The cult classic analogue drum synth gets its first major update since 2006. Greg Scarth finds out how this retro favourite can still hold its own.
Originally launched in the mid 1990s, Vermona’s DRM1 has almost certainly been in production for longer than any other drum machine – or, as Vermona would call it, drum synthesiser. The MKIII model alone was in production from 2006 until this year, when it was superseded by this, the substantially updated MKIV model. The instrument has been tweaked and updated over the years, but its longevity and enduring popularity have made it something of a cult favourite: less well-known than the 909s and LinnDrums of this world, but just as highly prized by those in the know.

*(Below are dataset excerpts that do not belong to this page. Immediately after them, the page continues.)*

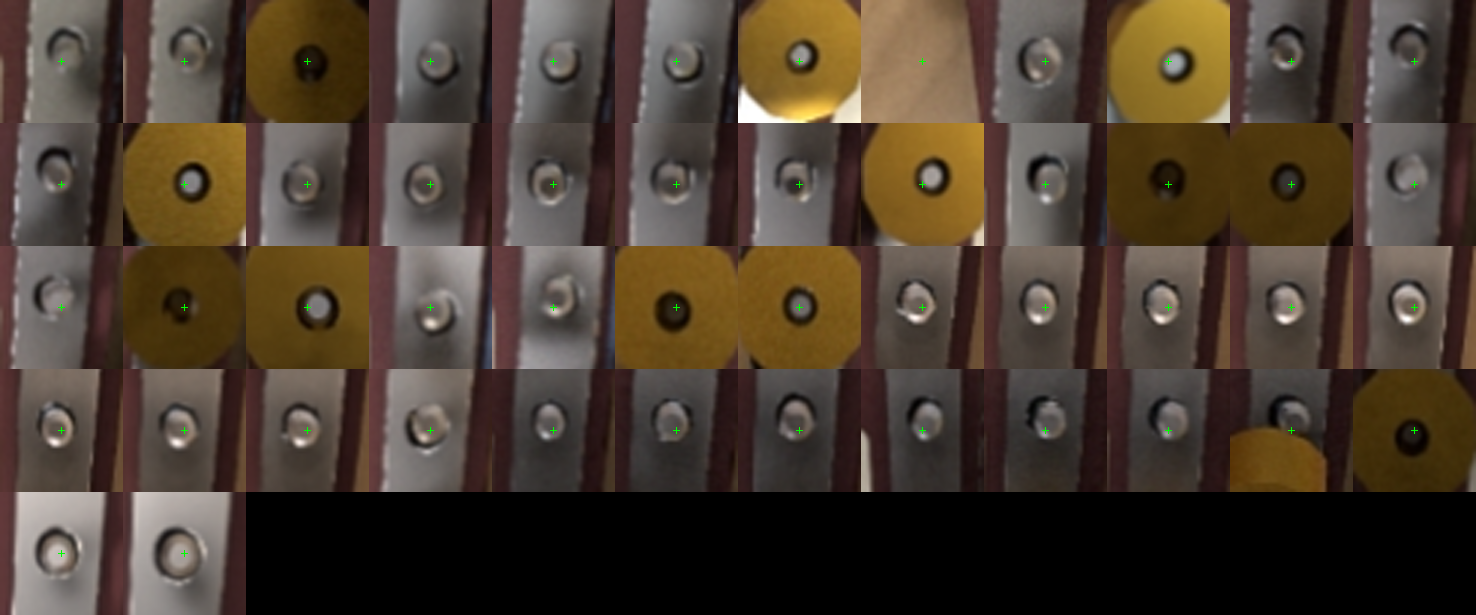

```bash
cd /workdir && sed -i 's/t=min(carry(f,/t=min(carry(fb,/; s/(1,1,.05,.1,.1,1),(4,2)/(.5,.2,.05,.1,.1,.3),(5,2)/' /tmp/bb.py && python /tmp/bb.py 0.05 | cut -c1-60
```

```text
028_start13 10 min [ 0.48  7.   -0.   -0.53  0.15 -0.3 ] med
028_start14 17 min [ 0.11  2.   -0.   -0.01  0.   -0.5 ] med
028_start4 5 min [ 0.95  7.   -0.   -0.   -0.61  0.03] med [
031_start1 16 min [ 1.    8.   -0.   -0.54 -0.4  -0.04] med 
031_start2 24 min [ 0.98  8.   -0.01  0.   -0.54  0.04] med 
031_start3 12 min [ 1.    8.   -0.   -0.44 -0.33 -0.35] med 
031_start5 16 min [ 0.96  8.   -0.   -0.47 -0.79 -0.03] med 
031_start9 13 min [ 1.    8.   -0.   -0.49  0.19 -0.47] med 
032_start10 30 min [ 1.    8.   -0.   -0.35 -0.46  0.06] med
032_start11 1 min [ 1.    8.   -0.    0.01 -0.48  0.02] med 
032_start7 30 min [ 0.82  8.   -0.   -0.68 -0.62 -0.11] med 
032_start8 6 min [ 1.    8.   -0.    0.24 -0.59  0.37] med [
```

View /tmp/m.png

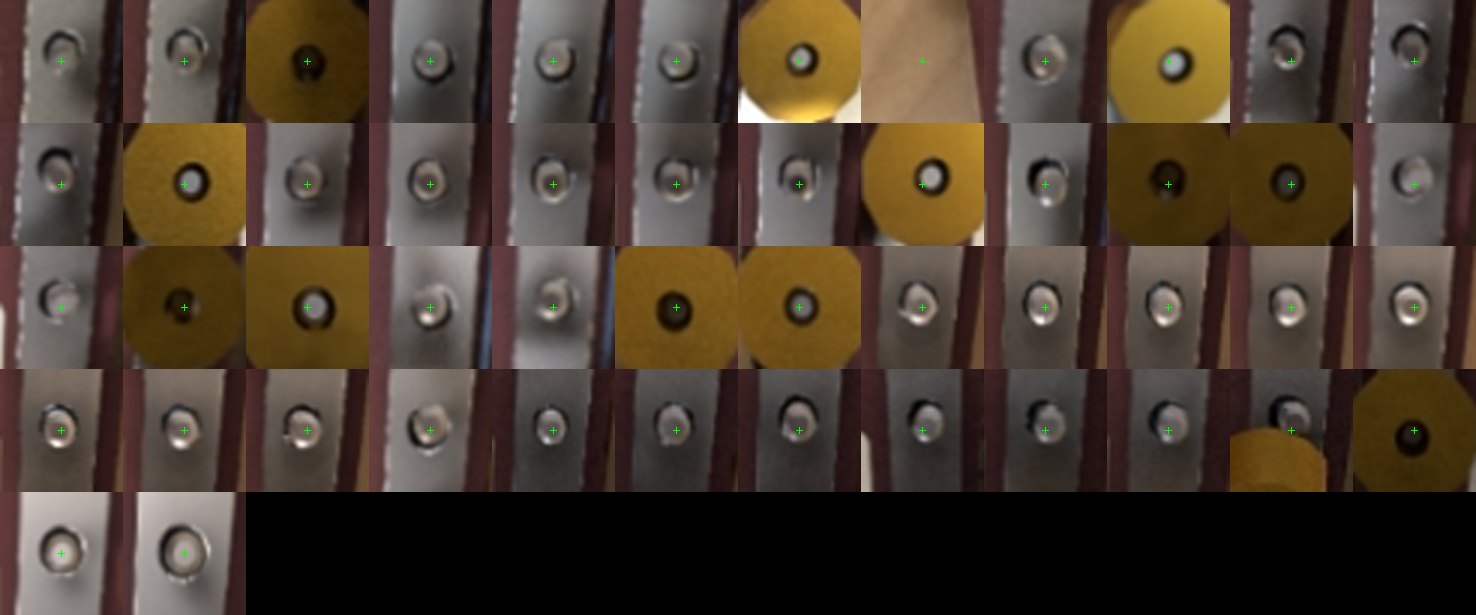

The DRM1 is an unconventional drum machine in one major way, which is that it doesn’t have a built-in sequencer. Instead, it can be triggered remotely via your choice of MIDI sequencer, or using analogue triggers for each of the eight separate sounds. (We’re focussing on the trigger-capable DRM1 for the purposes of this review but a cheaper, MIDI-only version of the DRM1 is also available for those who don’t need the trigger functionality, priced at £608.) In practice, it’s not a problem; this isn’t intended to be a small, portable all-in-one groovebox after all, but a big and chunky piece of hardware housed in a top quality metal rack enclosure which doubles up as a desktop module.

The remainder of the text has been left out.